Figure 7 displays the results obtained from the inspection of the specimens’ dimensions. Except for FA mixes, all specimens exhibited similar sizes, with length, width, and thickness slightly surpassing 200 mm, 100 mm, and 80 mm, respectively. Although a few of these values exceeded the initial expectations, they generally remained within the limits specified by standard EN 1338 [42] (with tolerances of ±2 mm for length and width and ±3 mm for thickness). This divergence in dimensions can be attributed to the suboptimal extraction process of the specimens from the steel mould. The use of an industrialized process with appropriate moulds and extraction apparatus is likely to minimize such variations. Conversely, FA mixes displayed significant variability. The FA blocks, upon extraction, demonstrated a degree of slump, evident in the lower thickness (Figure 7c) and increased length and width values (Figure 7a,b). These results indicate a higher than necessary water content, despite the reasonably low w/b ratio of 0.25. This highlights the need to reduce the water content to improve the dimensional stability of the FA blocks.

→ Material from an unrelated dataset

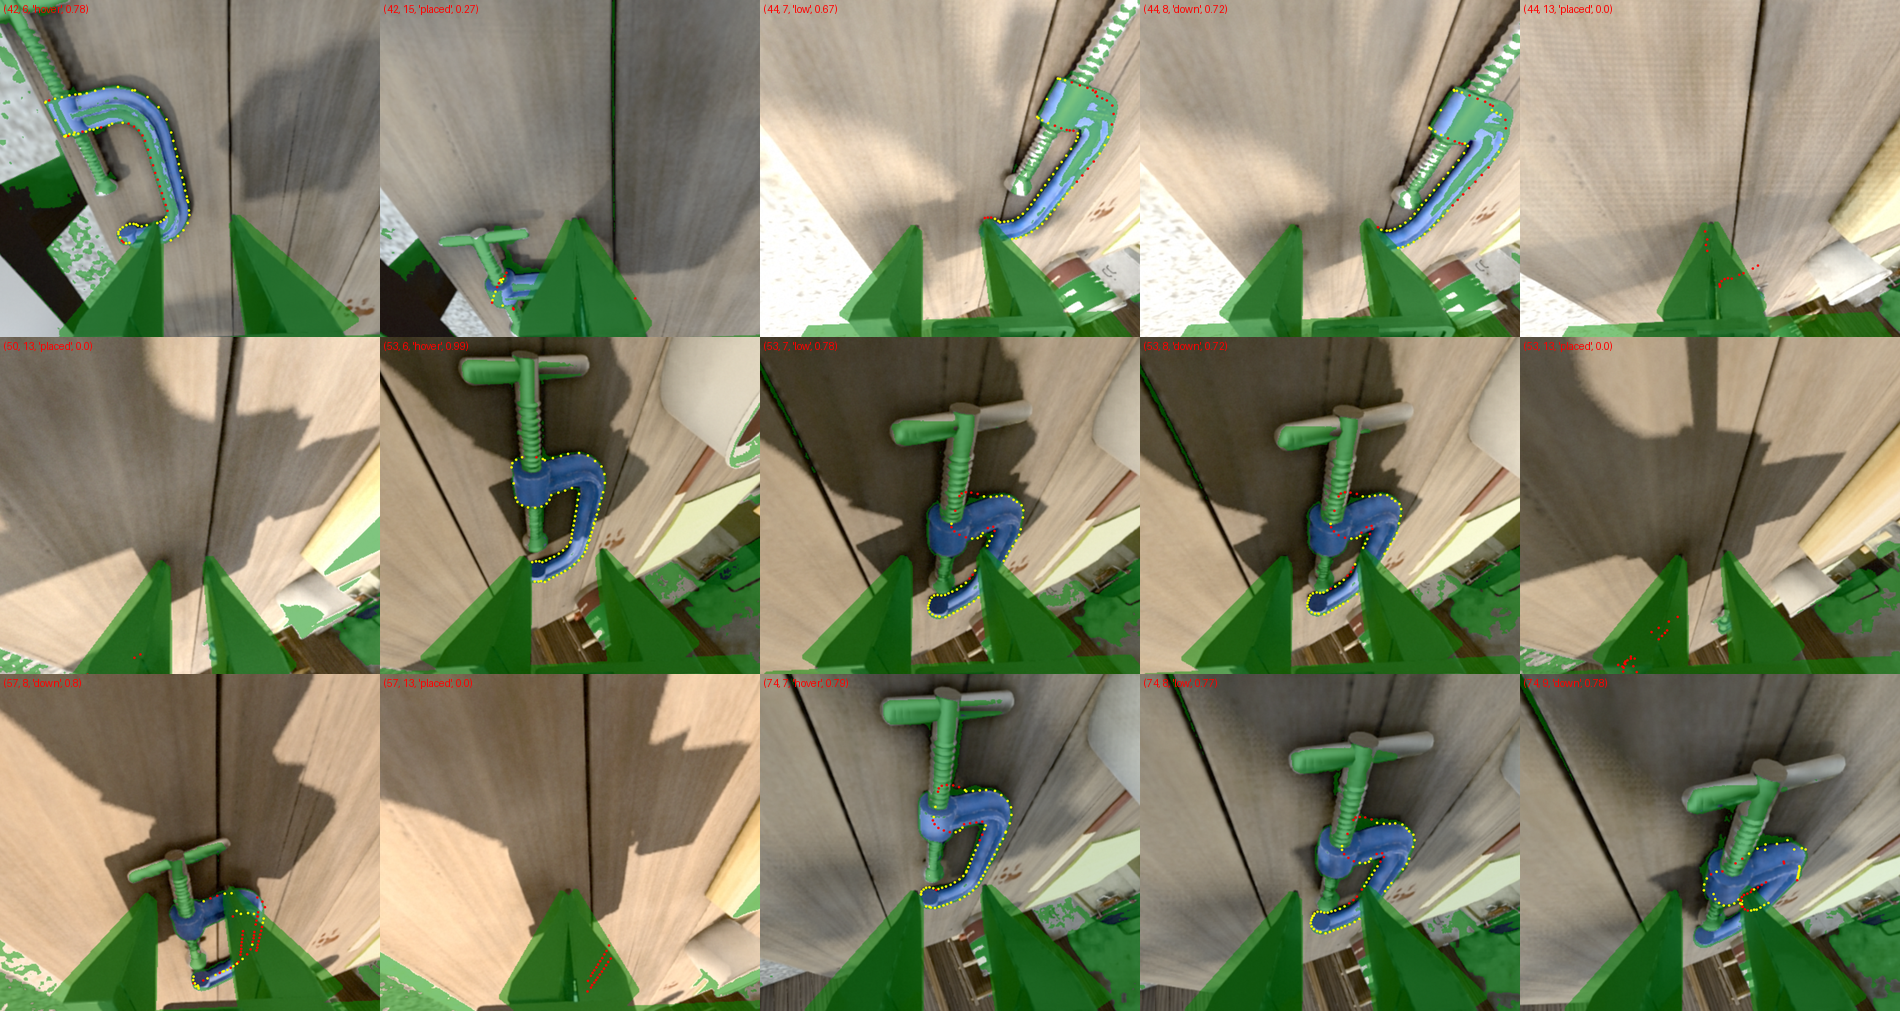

3.2.2. Slip/Skid Resistance

Figure 8 shows the USRV results of the blocks measured using pendulum friction test equipment. The pendulum measurements gave minimum and maximum values of 60 and 85.5, respectively.

OPC specimens exhibited values of 82.5 and 88.5 for carbonated and uncarbonated specimens, respectively, indicating a high level of roughness. In turn, the carbonated and uncarbonated specimens of MIBA showed values of 79 and 84.5, respectively, indicative of a decent surface roughness. Similarly, the EAFS blocks proved to be adequate for pavement block production after reporting values over 80 for both carbonated and uncarbonated specimens. Moreover, the FA blocks showed the lowest slip resistance, with values of 60 and 70.5 for carbonated and uncarbonated specimens, respectively.

OPC, MIBA, and EAFS specimens showed results exceeding 75, which, according to the standard [42], are classified as having an extremely low potential for slip. This characteristic proves these blocks are well-suited for pedestrian sidewalks, offering sufficient roughness to reduce skidding and thereby enhancing safety. Additionally, when compared to conventional natural stones typically used for pedestrian sidewalks, the MIBA and EAFS pavement blocks show comparability in providing adequate roughness, contributing to improved safety measures. FA specimens, despite having the lowest slip resistance results, can be classified as having a low slip potential, showing pendulum test values ranging between 40 and 74.

The accelerated carbonation curing stage showed minimal impact on the surface roughness. The differences between the carbonated and uncarbonated specimens are insignificant and were likely caused by the production process.

3.2.3. Splitting Tensile and Compressive Strengths

The results of the splitting tensile and compressive strength tests carried out according to EN 1338 [42] are represented in Figure 9 and Figure 10, respectively.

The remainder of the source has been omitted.